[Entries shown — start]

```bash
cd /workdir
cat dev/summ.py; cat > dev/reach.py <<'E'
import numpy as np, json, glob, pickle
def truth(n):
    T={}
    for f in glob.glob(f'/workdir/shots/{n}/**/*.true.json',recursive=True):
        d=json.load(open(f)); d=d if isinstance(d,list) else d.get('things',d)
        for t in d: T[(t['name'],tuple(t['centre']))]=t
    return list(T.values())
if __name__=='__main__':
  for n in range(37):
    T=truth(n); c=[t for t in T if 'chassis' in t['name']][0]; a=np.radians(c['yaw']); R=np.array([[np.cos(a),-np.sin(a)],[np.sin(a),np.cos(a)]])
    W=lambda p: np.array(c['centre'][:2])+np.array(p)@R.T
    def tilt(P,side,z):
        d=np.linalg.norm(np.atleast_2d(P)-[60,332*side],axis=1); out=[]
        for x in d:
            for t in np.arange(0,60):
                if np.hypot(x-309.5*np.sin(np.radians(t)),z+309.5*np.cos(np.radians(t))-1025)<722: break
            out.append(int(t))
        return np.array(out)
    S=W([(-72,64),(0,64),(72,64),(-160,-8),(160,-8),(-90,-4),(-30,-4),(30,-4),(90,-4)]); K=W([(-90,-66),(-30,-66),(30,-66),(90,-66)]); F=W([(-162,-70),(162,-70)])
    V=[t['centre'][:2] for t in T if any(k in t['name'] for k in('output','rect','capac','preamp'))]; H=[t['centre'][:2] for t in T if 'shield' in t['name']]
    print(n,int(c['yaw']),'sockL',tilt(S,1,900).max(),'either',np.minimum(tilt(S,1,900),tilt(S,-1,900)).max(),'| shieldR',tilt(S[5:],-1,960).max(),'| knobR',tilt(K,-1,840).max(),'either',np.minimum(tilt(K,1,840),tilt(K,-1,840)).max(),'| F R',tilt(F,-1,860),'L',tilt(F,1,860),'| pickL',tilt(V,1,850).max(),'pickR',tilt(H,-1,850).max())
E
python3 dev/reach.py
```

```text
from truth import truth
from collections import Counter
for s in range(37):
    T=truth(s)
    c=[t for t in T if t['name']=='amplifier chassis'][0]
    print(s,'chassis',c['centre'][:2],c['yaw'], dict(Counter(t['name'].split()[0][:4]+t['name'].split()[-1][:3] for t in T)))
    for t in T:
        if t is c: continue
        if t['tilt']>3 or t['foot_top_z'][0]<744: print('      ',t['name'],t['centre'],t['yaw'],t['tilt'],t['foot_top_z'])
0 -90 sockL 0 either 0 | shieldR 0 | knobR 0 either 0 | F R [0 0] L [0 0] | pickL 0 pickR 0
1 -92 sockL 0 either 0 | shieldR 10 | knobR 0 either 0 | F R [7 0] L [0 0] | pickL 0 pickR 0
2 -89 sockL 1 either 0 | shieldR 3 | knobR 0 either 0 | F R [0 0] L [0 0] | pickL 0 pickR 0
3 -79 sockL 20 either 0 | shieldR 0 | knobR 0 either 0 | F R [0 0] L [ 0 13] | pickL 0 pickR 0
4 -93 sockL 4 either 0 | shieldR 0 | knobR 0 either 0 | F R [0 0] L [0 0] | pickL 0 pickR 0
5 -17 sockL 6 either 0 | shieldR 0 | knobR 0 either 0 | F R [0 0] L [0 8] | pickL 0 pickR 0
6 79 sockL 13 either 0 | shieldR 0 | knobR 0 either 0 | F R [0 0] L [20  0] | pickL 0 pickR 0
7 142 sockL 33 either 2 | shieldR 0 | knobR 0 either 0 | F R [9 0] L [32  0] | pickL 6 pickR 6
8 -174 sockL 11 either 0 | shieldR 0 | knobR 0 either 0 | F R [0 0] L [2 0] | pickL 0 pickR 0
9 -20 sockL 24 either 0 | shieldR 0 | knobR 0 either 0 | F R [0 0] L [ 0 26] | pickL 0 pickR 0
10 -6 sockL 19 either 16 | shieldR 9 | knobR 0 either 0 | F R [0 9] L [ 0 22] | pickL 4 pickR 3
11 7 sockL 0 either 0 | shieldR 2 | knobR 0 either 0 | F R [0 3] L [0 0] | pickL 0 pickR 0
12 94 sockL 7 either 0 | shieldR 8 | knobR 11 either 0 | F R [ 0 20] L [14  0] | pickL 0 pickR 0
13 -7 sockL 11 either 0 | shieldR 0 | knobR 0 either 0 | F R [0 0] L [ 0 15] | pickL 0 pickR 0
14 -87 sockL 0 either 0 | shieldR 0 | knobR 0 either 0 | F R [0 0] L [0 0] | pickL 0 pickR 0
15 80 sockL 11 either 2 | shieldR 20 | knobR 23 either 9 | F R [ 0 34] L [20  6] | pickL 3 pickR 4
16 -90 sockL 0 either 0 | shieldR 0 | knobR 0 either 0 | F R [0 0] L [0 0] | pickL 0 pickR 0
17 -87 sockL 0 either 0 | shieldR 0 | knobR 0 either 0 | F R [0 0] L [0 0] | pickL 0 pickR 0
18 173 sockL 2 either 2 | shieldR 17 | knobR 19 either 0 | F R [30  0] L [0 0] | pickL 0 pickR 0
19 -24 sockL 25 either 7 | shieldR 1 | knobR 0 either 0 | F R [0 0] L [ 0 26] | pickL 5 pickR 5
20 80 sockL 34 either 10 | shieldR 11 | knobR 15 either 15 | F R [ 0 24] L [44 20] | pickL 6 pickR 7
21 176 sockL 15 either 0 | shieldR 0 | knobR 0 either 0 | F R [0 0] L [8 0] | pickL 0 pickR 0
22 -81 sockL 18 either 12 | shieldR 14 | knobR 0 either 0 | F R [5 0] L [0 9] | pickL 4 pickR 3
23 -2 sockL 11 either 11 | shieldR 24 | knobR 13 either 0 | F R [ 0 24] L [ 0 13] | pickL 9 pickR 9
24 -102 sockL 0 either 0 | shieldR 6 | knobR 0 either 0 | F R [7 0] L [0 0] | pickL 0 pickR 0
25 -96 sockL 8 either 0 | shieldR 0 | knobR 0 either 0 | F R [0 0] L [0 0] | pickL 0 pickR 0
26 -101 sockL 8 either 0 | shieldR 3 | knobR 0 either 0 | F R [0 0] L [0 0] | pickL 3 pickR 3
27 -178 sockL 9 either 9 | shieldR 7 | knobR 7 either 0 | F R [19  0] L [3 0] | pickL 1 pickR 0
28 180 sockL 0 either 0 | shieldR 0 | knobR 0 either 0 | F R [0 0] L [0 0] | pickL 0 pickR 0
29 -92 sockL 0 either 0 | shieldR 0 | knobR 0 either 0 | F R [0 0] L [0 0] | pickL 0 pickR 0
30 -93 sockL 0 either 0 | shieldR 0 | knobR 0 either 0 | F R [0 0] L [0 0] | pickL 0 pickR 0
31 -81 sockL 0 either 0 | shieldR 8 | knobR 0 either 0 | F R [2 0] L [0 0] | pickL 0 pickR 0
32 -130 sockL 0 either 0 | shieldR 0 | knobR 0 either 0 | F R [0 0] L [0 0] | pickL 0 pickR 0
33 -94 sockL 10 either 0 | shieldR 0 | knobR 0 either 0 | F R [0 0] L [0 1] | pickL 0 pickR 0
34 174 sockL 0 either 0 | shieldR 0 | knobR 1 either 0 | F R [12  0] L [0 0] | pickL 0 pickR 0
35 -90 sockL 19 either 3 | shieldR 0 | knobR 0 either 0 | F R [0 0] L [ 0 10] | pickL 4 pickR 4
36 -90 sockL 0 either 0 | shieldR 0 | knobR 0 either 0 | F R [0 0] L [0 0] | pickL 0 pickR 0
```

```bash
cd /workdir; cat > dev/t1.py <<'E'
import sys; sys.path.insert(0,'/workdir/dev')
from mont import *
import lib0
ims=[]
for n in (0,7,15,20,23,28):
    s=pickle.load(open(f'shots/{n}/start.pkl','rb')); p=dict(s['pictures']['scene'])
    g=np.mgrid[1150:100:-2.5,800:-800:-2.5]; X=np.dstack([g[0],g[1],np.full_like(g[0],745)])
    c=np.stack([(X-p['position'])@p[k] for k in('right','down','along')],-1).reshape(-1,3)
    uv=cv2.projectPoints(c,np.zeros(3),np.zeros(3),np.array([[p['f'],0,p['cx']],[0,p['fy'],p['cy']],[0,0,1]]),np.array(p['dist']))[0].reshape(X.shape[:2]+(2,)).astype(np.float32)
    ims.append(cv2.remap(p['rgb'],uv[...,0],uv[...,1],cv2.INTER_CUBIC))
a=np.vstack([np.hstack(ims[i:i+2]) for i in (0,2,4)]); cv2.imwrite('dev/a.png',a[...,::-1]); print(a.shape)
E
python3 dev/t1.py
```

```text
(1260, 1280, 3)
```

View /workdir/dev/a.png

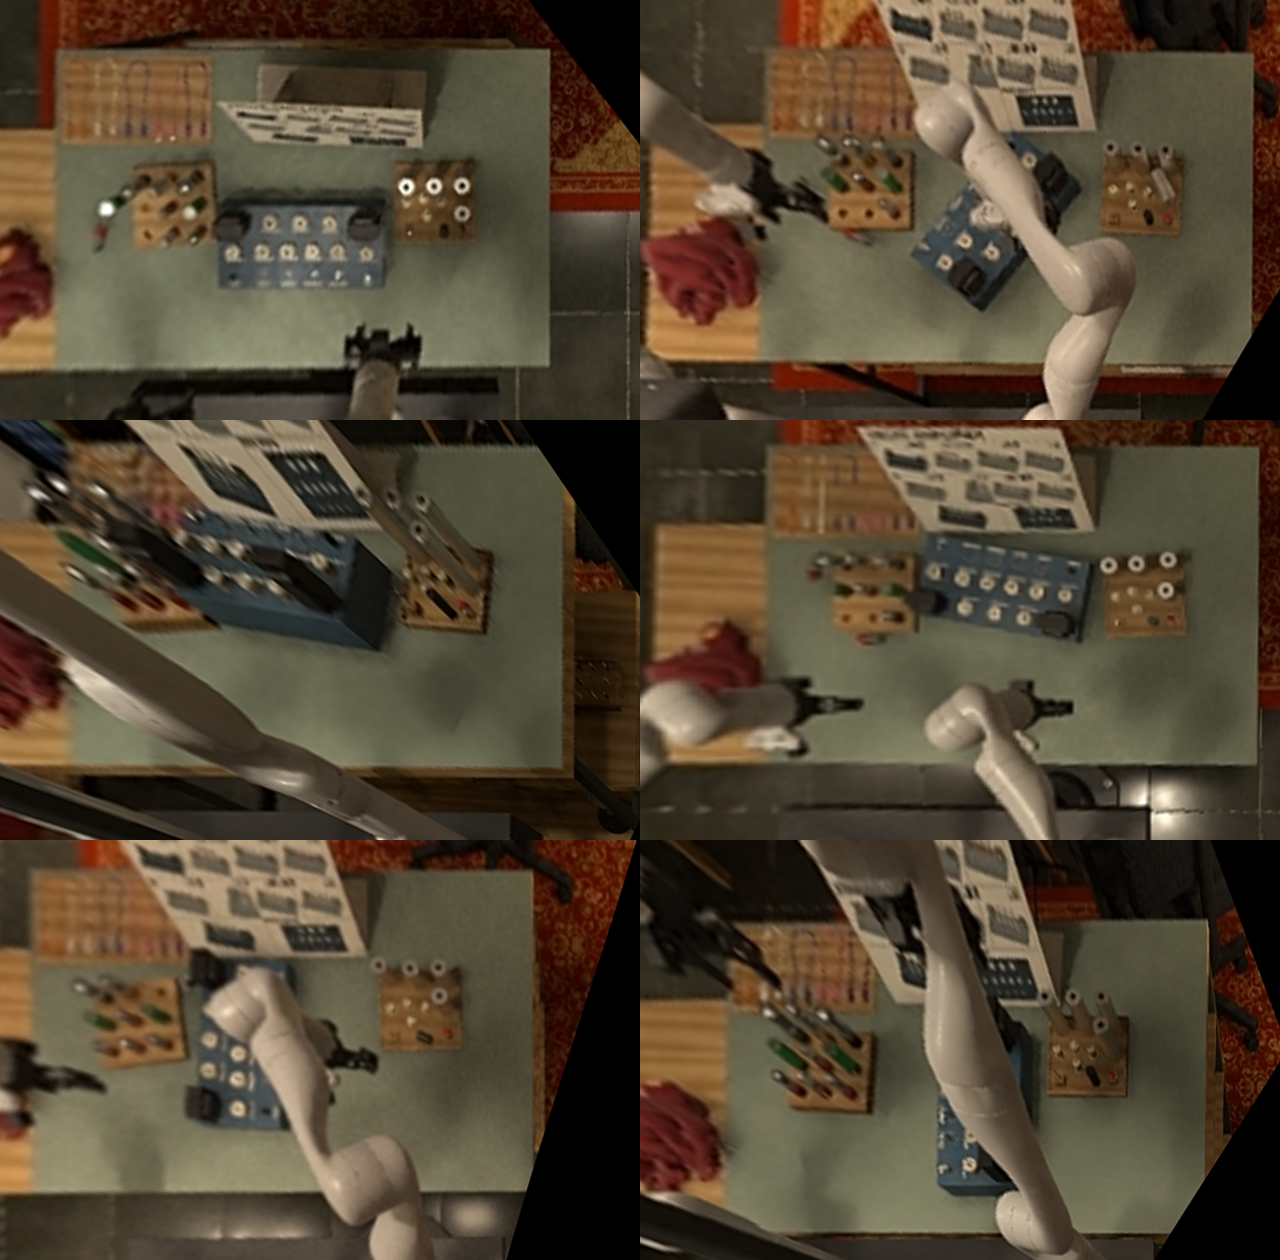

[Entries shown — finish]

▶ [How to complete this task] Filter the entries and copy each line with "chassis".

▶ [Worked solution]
    T=truth(n); c=[t for t in T if 'chassis' in t['name']][0]; a=np.radians(c['yaw']); R=np.array([[np.cos(a),-np.sin(a)],[np.sin(a),np.cos(a)]])
    c=[t for t in T if t['name']=='amplifier chassis'][0]
    print(s,'chassis',c['centre'][:2],c['yaw'], dict(Counter(t['name'].split()[0][:4]+t['name'].split()[-1][:3] for t in T)))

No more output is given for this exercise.